Ministério da Saúde avalia incorporar PrEP injetável ao SUS para prevenir o HIV

O Ministério da Saúde anunciou que está avaliando a incorporação da PrEP injetável de longa duração ao Sistema Único de Saúde (SUS), ampliando as estratégias de prevenção ao HIV no Brasil. A proposta será analisada pela Comissão Nacional de Incorporação de Tecnologias no SUS (Conitec) durante o mês de agosto.
O anúncio foi feito nesta segunda-feira (27), durante a 26ª Conferência Internacional de Aids, realizada pela primeira vez na América do Sul. O evento reúne especialistas, gestores e representantes de governos para discutir avanços no enfrentamento ao HIV.

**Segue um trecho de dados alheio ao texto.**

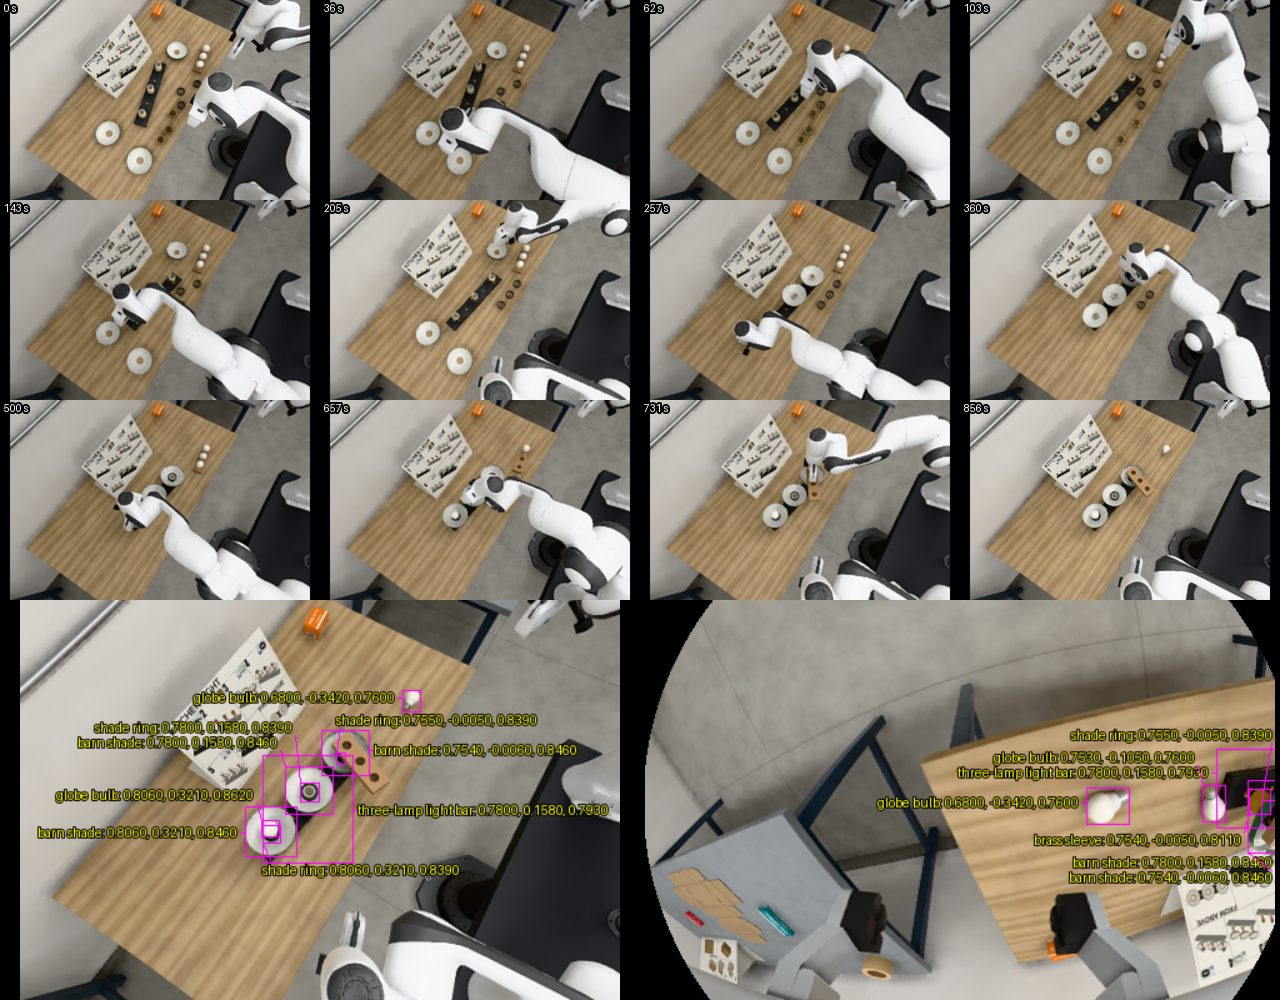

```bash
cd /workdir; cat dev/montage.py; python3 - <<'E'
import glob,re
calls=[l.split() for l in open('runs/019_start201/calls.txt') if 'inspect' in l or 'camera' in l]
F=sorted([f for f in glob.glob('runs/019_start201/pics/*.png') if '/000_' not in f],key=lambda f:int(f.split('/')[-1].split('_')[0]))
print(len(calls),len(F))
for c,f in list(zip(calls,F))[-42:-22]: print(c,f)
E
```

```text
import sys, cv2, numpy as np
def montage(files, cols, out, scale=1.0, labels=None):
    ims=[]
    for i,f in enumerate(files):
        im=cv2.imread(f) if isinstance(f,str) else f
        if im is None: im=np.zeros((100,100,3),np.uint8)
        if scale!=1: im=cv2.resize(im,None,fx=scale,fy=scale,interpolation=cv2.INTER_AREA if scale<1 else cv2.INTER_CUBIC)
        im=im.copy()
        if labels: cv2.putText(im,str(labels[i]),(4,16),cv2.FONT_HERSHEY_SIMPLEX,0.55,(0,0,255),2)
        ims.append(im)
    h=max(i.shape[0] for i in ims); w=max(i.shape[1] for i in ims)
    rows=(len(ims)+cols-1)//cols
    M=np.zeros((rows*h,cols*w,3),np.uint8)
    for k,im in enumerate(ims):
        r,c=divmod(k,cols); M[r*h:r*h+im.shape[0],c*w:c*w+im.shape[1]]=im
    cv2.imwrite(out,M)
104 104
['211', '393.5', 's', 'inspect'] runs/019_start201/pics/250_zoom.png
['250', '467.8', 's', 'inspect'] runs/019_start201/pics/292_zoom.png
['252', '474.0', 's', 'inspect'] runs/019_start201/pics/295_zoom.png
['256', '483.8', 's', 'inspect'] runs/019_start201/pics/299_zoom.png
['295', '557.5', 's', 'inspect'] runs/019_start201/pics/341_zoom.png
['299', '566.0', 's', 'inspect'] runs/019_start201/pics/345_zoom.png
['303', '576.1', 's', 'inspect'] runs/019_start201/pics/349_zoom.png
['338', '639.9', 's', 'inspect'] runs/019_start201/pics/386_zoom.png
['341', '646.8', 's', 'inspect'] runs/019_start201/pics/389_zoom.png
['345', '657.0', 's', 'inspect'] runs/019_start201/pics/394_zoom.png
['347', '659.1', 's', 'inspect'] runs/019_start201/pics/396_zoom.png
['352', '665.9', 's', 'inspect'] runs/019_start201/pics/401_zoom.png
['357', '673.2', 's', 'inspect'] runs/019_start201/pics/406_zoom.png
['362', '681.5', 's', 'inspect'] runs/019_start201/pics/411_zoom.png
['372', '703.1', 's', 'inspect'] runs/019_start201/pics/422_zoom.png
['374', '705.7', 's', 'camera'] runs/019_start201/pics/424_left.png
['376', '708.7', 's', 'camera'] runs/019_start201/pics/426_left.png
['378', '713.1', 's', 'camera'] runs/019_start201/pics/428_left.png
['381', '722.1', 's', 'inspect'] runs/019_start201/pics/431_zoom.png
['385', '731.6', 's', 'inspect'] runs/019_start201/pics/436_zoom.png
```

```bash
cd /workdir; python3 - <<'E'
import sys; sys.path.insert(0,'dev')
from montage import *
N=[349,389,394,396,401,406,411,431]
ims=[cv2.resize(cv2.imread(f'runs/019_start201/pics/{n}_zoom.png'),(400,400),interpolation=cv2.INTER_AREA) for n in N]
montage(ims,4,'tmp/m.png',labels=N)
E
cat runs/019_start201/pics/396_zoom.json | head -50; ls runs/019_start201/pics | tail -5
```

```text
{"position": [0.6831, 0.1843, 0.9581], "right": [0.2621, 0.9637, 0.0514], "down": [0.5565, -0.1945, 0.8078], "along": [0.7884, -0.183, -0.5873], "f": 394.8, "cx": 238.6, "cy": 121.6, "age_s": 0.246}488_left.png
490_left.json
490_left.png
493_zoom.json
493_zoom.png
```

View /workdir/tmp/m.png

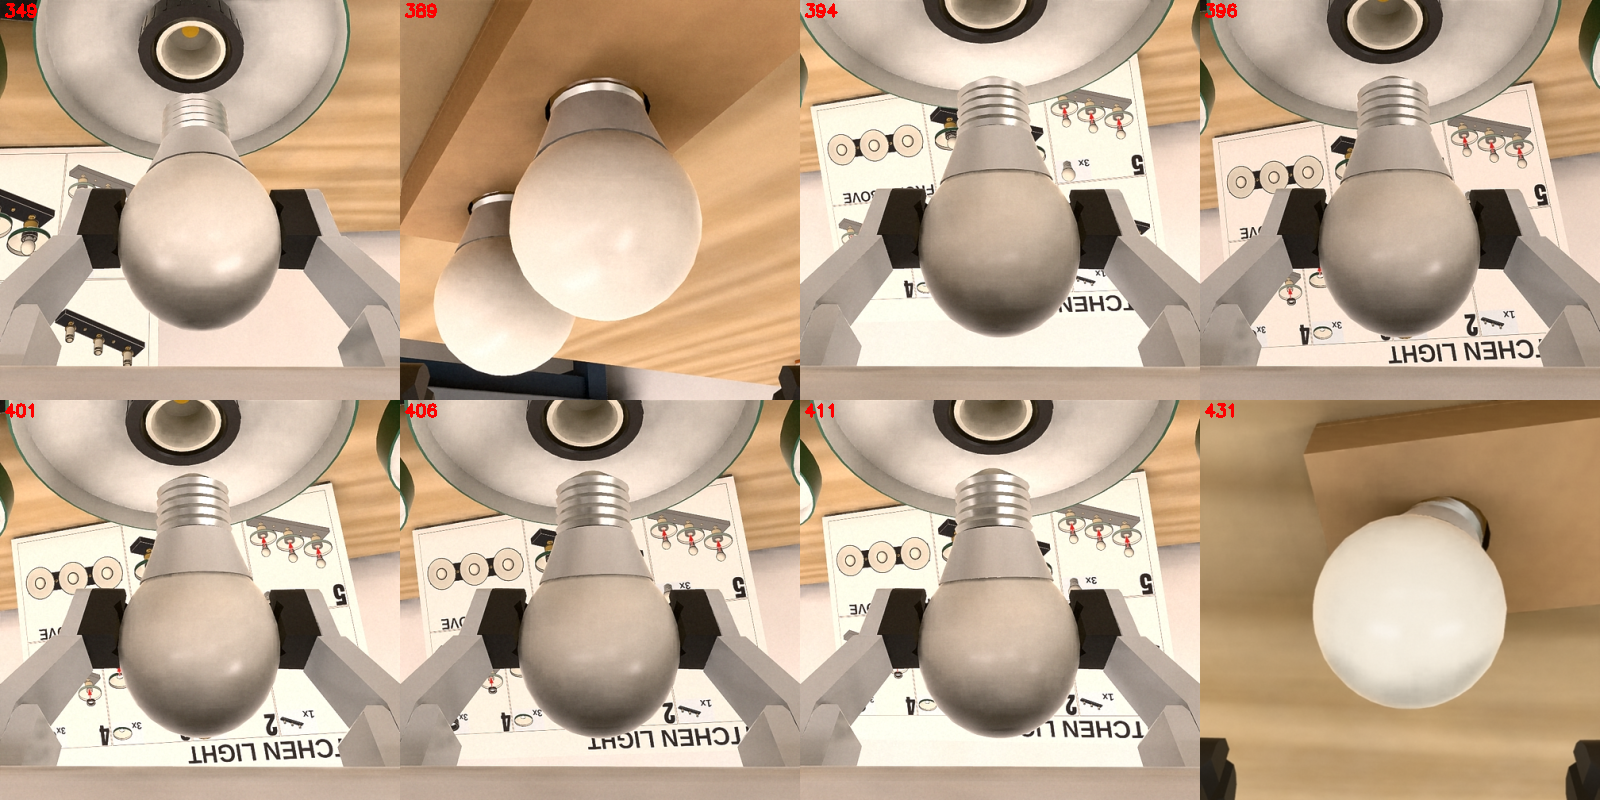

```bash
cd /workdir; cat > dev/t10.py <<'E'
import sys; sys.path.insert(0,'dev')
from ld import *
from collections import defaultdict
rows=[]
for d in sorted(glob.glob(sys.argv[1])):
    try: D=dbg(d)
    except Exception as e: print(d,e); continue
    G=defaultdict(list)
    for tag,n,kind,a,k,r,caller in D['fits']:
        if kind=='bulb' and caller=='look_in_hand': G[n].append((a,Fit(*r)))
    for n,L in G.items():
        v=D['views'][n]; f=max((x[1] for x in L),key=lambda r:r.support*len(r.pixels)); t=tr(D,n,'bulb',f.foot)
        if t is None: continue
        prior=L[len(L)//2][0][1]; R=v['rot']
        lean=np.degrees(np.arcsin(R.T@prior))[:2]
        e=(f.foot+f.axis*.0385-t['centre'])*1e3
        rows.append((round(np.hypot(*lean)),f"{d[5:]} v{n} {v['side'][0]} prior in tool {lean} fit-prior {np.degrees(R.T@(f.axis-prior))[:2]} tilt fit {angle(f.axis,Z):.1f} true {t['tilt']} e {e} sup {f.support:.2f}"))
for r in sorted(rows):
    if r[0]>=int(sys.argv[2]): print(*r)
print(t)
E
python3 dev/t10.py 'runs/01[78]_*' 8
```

A nova tecnologia consiste em uma medicação injetável aplicada a cada dois meses e surge como alternativa para pessoas que enfrentam dificuldades em manter o uso diário da PrEP oral, atualmente oferecida gratuitamente pelo SUS.
Segundo o ministro da Saúde, Alexandre Padilha, a incorporação de novas tecnologias busca ampliar as opções de prevenção e facilitar o acesso ao cuidado. Ele destacou que a adoção de qualquer inovação no SUS passa por avaliações técnicas, científicas e econômicas, além da análise das condições de acesso da população.
Desde que a PrEP oral foi incorporada à rede pública, cerca de 356 mil pessoas já iniciaram o uso da profilaxia no país. Além desse método, o SUS disponibiliza preservativos, gel lubrificante, Profilaxia Pós-Exposição (PEP), testagem rápida, autotestes e tratamento antirretroviral para pessoas que vivem com HIV.
Durante o evento, o Ministério da Saúde também ressaltou os avanços obtidos pelo Brasil no combate à doença. Em dezembro de 2025, o país recebeu da Organização Pan-Americana da Saúde (OPAS/OMS) a certificação pela eliminação da transmissão vertical do HIV como problema de saúde pública, tornando-se o único país continental a alcançar esse resultado.
Dados apresentados pelo ministério mostram ainda que o Brasil registrou 9,1 mil mortes relacionadas à aids em 2024, uma redução de 13% em comparação com o ano anterior. Atualmente, 22% das pessoas diagnosticadas com HIV iniciam o tratamento no mesmo dia da confirmação da infecção, enquanto mais da metade começa a terapia antirretroviral em até 30 dias após o diagnóstico.